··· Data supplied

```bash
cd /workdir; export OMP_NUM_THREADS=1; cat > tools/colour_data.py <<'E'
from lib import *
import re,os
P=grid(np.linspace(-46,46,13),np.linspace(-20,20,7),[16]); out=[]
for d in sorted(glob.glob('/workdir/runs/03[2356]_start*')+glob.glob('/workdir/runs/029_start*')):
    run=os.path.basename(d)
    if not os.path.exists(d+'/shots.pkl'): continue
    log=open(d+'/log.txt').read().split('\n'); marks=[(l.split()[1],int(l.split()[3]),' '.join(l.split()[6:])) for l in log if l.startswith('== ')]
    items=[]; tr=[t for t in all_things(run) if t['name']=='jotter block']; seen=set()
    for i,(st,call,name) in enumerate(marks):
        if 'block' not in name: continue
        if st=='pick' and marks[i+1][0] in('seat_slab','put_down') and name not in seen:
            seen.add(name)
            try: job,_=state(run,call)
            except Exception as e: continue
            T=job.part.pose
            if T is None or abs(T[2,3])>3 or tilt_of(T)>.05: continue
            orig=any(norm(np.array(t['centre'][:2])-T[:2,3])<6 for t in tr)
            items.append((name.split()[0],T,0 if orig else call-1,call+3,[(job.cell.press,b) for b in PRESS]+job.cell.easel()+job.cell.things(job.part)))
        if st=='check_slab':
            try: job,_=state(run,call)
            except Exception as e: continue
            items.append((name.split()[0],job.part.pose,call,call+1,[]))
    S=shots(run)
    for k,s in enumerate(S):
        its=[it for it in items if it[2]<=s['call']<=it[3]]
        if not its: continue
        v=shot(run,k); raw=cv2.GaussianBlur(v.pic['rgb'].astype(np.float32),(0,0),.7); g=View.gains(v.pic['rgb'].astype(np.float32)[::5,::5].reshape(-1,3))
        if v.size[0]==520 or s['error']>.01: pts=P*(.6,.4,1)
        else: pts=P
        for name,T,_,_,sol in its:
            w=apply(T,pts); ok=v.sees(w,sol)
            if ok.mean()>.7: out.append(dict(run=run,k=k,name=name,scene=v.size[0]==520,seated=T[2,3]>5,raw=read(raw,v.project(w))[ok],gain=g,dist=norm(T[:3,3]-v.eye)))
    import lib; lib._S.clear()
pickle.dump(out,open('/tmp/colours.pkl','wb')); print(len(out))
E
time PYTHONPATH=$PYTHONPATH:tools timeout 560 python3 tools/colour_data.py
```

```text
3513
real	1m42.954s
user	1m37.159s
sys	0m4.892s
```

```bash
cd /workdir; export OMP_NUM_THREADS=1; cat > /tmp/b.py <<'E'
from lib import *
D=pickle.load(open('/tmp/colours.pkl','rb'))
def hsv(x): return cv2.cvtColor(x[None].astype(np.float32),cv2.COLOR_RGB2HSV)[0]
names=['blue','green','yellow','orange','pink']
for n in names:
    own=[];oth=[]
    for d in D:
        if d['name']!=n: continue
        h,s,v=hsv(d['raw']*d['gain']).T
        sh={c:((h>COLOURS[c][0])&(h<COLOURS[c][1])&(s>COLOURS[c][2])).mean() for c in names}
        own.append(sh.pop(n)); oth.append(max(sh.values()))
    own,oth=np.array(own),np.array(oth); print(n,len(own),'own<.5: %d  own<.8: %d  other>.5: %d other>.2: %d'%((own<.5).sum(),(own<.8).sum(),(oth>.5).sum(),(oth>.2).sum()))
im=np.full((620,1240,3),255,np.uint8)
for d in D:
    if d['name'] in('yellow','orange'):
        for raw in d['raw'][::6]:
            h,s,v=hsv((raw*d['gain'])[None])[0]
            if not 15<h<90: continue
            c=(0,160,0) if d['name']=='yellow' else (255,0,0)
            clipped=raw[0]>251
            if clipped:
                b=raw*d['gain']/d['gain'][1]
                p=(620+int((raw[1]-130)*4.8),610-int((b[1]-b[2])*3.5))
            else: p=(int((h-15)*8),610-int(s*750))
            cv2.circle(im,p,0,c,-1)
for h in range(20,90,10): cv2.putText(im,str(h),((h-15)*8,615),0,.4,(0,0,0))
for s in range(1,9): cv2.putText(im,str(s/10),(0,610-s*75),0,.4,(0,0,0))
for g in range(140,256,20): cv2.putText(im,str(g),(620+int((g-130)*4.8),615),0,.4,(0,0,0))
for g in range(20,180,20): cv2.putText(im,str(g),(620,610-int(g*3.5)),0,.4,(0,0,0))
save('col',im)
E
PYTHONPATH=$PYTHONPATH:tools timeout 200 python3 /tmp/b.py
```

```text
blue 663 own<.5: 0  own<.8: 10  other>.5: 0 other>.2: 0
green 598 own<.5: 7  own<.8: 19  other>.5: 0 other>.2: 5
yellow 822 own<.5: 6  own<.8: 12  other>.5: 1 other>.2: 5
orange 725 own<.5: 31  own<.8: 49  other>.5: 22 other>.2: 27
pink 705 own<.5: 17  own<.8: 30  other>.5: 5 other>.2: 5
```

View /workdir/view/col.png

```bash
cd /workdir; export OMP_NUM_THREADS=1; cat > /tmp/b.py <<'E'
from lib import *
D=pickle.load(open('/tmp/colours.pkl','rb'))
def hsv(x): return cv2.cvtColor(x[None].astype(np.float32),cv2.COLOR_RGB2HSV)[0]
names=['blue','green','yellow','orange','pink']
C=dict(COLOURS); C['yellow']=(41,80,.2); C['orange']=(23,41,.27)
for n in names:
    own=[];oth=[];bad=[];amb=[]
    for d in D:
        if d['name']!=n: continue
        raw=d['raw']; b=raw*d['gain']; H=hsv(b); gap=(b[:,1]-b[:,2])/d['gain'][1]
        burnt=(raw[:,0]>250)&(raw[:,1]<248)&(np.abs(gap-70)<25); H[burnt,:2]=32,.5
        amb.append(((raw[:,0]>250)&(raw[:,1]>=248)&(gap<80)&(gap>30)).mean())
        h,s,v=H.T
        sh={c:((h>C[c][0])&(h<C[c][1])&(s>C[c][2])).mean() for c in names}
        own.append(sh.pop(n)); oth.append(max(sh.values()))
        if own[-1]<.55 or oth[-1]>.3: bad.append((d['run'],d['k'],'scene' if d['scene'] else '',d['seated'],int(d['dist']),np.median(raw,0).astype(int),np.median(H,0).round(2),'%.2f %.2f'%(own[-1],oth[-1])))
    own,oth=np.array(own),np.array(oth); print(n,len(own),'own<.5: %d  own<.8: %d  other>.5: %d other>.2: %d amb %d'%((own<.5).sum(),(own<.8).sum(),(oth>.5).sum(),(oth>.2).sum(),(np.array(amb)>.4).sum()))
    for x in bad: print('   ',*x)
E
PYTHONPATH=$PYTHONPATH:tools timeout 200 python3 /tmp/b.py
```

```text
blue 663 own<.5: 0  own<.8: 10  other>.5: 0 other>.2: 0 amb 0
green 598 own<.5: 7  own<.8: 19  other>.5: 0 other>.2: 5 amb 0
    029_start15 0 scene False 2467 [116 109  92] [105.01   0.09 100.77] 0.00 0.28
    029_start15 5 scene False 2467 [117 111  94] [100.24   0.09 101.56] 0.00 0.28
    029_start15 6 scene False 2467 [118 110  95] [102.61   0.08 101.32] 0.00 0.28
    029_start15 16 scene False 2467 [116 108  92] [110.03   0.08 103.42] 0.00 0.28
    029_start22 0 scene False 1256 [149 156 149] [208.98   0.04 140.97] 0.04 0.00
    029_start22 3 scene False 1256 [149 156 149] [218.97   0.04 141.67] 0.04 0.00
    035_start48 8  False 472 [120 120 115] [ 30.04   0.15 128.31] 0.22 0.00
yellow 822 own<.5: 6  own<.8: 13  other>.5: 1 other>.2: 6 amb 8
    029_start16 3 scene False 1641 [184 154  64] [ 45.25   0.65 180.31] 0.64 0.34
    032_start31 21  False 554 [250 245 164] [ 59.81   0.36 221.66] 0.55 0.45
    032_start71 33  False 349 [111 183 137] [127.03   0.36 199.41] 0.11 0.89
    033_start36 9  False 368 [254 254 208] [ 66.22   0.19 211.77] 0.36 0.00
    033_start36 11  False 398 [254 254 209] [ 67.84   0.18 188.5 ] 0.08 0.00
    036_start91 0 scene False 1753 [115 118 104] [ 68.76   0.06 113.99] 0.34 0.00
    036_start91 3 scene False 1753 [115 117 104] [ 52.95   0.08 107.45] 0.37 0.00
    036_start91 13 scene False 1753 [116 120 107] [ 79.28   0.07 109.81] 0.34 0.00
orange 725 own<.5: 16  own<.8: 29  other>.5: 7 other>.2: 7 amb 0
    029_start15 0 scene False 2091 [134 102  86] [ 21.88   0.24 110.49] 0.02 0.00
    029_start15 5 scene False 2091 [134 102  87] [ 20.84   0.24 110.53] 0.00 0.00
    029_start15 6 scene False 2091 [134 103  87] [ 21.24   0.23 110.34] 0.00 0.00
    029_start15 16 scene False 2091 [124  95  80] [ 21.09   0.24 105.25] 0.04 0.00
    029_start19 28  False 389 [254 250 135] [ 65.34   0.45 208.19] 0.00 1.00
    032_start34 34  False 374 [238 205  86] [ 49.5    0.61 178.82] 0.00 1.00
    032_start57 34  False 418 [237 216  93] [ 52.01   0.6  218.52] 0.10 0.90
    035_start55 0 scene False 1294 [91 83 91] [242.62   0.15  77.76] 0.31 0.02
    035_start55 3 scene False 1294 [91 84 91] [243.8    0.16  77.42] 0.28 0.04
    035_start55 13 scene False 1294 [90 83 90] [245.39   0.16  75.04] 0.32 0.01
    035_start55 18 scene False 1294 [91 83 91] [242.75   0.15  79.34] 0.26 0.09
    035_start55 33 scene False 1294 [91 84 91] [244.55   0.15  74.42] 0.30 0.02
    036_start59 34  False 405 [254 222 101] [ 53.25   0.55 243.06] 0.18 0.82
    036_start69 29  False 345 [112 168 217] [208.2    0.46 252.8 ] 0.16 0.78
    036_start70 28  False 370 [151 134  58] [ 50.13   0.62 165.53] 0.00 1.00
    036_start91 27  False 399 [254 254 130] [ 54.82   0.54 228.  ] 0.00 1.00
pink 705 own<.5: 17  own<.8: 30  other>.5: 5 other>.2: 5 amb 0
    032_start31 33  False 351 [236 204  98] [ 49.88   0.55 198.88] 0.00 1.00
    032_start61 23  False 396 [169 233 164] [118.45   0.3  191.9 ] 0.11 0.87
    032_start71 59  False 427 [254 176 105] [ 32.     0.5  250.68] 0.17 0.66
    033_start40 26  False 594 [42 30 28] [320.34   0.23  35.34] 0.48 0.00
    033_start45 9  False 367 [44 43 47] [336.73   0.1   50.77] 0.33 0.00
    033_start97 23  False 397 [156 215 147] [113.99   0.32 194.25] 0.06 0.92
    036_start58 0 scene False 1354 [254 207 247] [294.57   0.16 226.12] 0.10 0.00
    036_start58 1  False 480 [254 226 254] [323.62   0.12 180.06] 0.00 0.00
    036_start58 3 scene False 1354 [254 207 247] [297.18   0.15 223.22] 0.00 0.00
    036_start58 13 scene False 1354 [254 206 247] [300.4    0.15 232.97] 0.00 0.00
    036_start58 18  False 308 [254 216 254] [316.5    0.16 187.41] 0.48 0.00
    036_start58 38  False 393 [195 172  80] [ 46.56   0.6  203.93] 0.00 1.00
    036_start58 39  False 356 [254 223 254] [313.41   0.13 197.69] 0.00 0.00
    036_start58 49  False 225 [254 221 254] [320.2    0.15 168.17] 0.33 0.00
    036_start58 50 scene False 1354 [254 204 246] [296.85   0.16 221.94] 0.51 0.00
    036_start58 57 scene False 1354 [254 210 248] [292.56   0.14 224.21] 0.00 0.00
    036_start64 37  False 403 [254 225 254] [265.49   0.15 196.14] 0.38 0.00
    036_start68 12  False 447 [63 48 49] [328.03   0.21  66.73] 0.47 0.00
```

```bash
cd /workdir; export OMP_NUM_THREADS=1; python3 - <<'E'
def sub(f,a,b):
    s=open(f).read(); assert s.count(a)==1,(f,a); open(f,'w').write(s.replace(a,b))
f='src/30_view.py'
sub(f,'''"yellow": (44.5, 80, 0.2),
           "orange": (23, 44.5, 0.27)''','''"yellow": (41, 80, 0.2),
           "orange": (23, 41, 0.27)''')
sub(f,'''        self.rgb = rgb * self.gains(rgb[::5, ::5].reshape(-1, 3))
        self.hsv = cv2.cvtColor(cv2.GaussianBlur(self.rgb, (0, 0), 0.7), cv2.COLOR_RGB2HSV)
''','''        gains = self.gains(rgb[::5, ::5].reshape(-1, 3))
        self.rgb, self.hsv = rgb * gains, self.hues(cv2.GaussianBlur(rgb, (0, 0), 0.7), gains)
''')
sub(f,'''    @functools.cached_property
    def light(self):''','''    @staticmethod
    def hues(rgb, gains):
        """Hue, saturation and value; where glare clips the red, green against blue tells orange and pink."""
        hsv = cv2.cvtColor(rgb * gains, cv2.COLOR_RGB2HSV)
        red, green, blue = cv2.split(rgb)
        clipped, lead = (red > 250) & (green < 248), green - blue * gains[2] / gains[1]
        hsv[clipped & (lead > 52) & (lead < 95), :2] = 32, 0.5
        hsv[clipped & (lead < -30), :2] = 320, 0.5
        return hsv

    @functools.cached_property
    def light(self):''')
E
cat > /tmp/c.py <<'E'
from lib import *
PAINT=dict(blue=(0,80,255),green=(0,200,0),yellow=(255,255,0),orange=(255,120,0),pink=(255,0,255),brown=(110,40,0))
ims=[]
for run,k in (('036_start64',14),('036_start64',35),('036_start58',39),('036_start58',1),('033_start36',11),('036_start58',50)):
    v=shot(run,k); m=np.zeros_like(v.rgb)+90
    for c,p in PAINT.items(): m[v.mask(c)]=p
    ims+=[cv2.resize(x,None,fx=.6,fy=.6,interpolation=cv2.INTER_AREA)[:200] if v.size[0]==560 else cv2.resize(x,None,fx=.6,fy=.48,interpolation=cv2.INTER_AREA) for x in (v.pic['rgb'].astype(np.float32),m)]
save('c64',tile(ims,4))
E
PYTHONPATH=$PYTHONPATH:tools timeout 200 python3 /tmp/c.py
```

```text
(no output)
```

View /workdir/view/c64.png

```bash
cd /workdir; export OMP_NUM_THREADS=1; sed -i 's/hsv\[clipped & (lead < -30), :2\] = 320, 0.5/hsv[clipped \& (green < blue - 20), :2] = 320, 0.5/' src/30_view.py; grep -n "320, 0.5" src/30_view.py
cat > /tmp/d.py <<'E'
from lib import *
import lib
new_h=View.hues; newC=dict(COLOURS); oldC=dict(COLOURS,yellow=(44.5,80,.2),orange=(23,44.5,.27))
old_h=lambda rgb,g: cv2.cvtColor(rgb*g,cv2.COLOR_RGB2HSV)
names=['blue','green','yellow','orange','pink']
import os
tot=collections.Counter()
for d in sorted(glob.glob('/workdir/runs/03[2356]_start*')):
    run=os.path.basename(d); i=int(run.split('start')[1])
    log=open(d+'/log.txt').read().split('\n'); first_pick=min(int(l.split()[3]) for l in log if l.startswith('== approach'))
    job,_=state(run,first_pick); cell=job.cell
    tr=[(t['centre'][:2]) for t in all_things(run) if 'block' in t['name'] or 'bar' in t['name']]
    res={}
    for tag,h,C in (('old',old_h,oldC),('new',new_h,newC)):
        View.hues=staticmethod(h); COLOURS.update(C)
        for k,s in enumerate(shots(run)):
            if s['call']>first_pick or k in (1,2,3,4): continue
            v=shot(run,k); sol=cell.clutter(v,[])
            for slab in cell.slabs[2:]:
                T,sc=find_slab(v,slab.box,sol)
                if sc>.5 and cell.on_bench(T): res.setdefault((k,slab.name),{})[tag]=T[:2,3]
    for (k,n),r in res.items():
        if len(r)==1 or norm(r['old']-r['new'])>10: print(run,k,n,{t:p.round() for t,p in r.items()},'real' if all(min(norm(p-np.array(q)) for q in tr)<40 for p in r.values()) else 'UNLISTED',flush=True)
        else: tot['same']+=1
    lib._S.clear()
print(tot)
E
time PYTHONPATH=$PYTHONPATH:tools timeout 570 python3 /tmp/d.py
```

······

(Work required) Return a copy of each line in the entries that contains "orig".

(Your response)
            orig=any(norm(np.array(t['centre'][:2])-T[:2,3])<6 for t in tr)
            items.append((name.split()[0],T,0 if orig else call-1,call+3,[(job.cell.press,b) for b in PRESS]+job.cell.easel()+job.cell.things(job.part)))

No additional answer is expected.